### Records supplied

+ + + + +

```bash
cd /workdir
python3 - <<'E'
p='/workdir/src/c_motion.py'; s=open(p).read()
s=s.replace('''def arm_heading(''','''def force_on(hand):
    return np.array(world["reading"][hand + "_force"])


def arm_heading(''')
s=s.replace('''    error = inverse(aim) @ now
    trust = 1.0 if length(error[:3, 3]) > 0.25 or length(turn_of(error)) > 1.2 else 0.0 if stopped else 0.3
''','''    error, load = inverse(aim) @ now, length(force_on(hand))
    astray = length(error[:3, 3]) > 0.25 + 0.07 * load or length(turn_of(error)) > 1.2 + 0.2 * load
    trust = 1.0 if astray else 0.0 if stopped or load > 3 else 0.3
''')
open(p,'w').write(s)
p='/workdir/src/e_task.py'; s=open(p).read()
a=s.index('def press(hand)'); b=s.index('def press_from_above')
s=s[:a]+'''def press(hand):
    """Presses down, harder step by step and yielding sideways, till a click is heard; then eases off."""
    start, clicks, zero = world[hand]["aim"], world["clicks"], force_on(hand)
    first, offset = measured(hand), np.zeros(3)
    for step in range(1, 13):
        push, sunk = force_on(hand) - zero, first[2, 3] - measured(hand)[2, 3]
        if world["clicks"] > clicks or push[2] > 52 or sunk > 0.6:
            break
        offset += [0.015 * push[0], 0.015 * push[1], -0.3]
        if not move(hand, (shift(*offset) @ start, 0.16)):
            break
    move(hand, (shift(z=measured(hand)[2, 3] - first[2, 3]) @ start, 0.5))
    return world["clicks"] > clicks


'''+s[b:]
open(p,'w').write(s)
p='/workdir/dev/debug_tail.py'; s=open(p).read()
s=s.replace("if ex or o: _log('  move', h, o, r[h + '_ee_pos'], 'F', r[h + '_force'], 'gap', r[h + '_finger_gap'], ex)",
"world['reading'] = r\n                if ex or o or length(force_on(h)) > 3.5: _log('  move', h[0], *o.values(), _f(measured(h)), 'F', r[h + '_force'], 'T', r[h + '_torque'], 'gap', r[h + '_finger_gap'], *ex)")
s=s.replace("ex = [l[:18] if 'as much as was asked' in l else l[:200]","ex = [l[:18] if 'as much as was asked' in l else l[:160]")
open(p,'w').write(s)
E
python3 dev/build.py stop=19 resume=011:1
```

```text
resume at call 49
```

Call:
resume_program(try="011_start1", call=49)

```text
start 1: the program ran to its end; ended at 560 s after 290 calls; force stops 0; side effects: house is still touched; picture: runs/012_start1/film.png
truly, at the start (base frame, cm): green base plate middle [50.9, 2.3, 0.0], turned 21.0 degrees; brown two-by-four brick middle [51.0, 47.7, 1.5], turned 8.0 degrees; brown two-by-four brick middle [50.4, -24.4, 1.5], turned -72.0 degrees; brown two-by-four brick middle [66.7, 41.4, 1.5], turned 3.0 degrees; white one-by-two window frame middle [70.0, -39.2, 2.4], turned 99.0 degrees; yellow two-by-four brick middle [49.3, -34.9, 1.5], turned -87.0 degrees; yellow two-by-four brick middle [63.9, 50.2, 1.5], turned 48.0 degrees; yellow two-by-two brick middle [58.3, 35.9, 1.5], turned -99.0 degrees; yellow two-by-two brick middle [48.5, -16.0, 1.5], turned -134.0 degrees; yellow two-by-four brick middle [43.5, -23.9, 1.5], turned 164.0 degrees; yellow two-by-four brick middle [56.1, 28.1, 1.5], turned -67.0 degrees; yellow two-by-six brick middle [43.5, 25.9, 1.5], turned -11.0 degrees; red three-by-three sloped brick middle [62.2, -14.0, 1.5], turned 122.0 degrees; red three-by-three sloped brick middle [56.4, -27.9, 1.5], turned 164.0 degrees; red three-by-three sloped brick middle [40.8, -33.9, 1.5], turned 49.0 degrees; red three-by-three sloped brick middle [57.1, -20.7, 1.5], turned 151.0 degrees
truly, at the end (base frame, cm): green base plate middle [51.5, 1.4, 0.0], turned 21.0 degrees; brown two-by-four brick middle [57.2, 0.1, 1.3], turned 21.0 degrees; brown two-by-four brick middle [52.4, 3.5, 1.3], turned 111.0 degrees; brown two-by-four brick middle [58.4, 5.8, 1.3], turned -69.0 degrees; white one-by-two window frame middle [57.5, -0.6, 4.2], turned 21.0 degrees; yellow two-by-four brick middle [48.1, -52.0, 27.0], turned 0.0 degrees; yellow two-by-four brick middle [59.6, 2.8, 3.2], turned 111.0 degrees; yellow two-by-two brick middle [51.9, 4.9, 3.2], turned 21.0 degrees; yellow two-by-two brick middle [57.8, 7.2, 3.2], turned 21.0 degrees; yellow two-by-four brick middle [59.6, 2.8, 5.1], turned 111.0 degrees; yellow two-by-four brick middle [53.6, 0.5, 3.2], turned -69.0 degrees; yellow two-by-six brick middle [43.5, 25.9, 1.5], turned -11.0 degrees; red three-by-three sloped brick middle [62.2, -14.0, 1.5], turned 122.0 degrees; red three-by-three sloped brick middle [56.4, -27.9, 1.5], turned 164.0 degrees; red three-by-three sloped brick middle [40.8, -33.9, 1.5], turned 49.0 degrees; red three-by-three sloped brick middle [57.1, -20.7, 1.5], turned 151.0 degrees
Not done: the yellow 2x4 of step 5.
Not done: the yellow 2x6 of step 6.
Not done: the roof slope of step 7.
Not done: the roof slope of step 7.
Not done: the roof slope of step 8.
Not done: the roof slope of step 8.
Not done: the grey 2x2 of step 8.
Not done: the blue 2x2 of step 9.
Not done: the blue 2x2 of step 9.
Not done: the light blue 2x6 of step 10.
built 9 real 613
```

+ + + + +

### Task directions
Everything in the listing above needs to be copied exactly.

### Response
```bash
cd /workdir
python3 - <<'E'
p='/workdir/src/c_motion.py'; s=open(p).read()
s=s.replace('''def arm_heading(''','''def force_on(hand):
    return np.array(world["reading"][hand + "_force"])


def arm_heading(''')
s=s.replace('''    error = inverse(aim) @ now
    trust = 1.0 if length(error[:3, 3]) > 0.25 or length(turn_of(error)) > 1.2 else 0.0 if stopped else 0.3
''','''    error, load = inverse(aim) @ now, length(force_on(hand))
    astray = length(error[:3, 3]) > 0.25 + 0.07 * load or length(turn_of(error)) > 1.2 + 0.2 * load
    trust = 1.0 if astray else 0.0 if stopped or load > 3 else 0.3
''')
open(p,'w').write(s)
p='/workdir/src/e_task.py'; s=open(p).read()
a=s.index('def press(hand)'); b=s.index('def press_from_above')
s=s[:a]+'''def press(hand):
    """Presses down, harder step by step and yielding sideways, till a click is heard; then eases off."""
    start, clicks, zero = world[hand]["aim"], world["clicks"], force_on(hand)
    first, offset = measured(hand), np.zeros(3)
    for step in range(1, 13):
        push, sunk = force_on(hand) - zero, first[2, 3] - measured(hand)[2, 3]
        if world["clicks"] > clicks or push[2] > 52 or sunk > 0.6:
            break
        offset += [0.015 * push[0], 0.015 * push[1], -0.3]
        if not move(hand, (shift(*offset) @ start, 0.16)):
            break
    move(hand, (shift(z=measured(hand)[2, 3] - first[2, 3]) @ start, 0.5))
    return world["clicks"] > clicks


'''+s[b:]
open(p,'w').write(s)
p='/workdir/dev/debug_tail.py'; s=open(p).read()
s=s.replace("if ex or o: _log('  move', h, o, r[h + '_ee_pos'], 'F', r[h + '_force'], 'gap', r[h + '_finger_gap'], ex)",
"world['reading'] = r\n                if ex or o or length(force_on(h)) > 3.5: _log('  move', h[0], *o.values(), _f(measured(h)), 'F', r[h + '_force'], 'T', r[h + '_torque'], 'gap', r[h + '_finger_gap'], *ex)")
s=s.replace("ex = [l[:18] if 'as much as was asked' in l else l[:200]","ex = [l[:18] if 'as much as was asked' in l else l[:160]")
open(p,'w').write(s)
E
python3 dev/build.py stop=19 resume=011:1
```

```text
resume at call 49
```

Call:
resume_program(try="011_start1", call=49)

```text
start 1: the program ran to its end; ended at 560 s after 290 calls; force stops 0; side effects: house is still touched; picture: runs/012_start1/film.png
truly, at the start (base frame, cm): green base plate middle [50.9, 2.3, 0.0], turned 21.0 degrees; brown two-by-four brick middle [51.0, 47.7, 1.5], turned 8.0 degrees; brown two-by-four brick middle [50.4, -24.4, 1.5], turned -72.0 degrees; brown two-by-four brick middle [66.7, 41.4, 1.5], turned 3.0 degrees; white one-by-two window frame middle [70.0, -39.2, 2.4], turned 99.0 degrees; yellow two-by-four brick middle [49.3, -34.9, 1.5], turned -87.0 degrees; yellow two-by-four brick middle [63.9, 50.2, 1.5], turned 48.0 degrees; yellow two-by-two brick middle [58.3, 35.9, 1.5], turned -99.0 degrees; yellow two-by-two brick middle [48.5, -16.0, 1.5], turned -134.0 degrees; yellow two-by-four brick middle [43.5, -23.9, 1.5], turned 164.0 degrees; yellow two-by-four brick middle [56.1, 28.1, 1.5], turned -67.0 degrees; yellow two-by-six brick middle [43.5, 25.9, 1.5], turned -11.0 degrees; red three-by-three sloped brick middle [62.2, -14.0, 1.5], turned 122.0 degrees; red three-by-three sloped brick middle [56.4, -27.9, 1.5], turned 164.0 degrees; red three-by-three sloped brick middle [40.8, -33.9, 1.5], turned 49.0 degrees; red three-by-three sloped brick middle [57.1, -20.7, 1.5], turned 151.0 degrees
truly, at the end (base frame, cm): green base plate middle [51.5, 1.4, 0.0], turned 21.0 degrees; brown two-by-four brick middle [57.2, 0.1, 1.3], turned 21.0 degrees; brown two-by-four brick middle [52.4, 3.5, 1.3], turned 111.0 degrees; brown two-by-four brick middle [58.4, 5.8, 1.3], turned -69.0 degrees; white one-by-two window frame middle [57.5, -0.6, 4.2], turned 21.0 degrees; yellow two-by-four brick middle [48.1, -52.0, 27.0], turned 0.0 degrees; yellow two-by-four brick middle [59.6, 2.8, 3.2], turned 111.0 degrees; yellow two-by-two brick middle [51.9, 4.9, 3.2], turned 21.0 degrees; yellow two-by-two brick middle [57.8, 7.2, 3.2], turned 21.0 degrees; yellow two-by-four brick middle [59.6, 2.8, 5.1], turned 111.0 degrees; yellow two-by-four brick middle [53.6, 0.5, 3.2], turned -69.0 degrees; yellow two-by-six brick middle [43.5, 25.9, 1.5], turned -11.0 degrees; red three-by-three sloped brick middle [62.2, -14.0, 1.5], turned 122.0 degrees; red three-by-three sloped brick middle [56.4, -27.9, 1.5], turned 164.0 degrees; red three-by-three sloped brick middle [40.8, -33.9, 1.5], turned 49.0 degrees; red three-by-three sloped brick middle [57.1, -20.7, 1.5], turned 151.0 degrees
Not done: the yellow 2x4 of step 5.
Not done: the yellow 2x6 of step 6.
Not done: the roof slope of step 7.
Not done: the roof slope of step 7.
Not done: the roof slope of step 8.
Not done: the roof slope of step 8.
Not done: the grey 2x2 of step 8.
Not done: the blue 2x2 of step 9.
Not done: the blue 2x2 of step 9.
Not done: the light blue 2x6 of step 10.
built 9 real 613
```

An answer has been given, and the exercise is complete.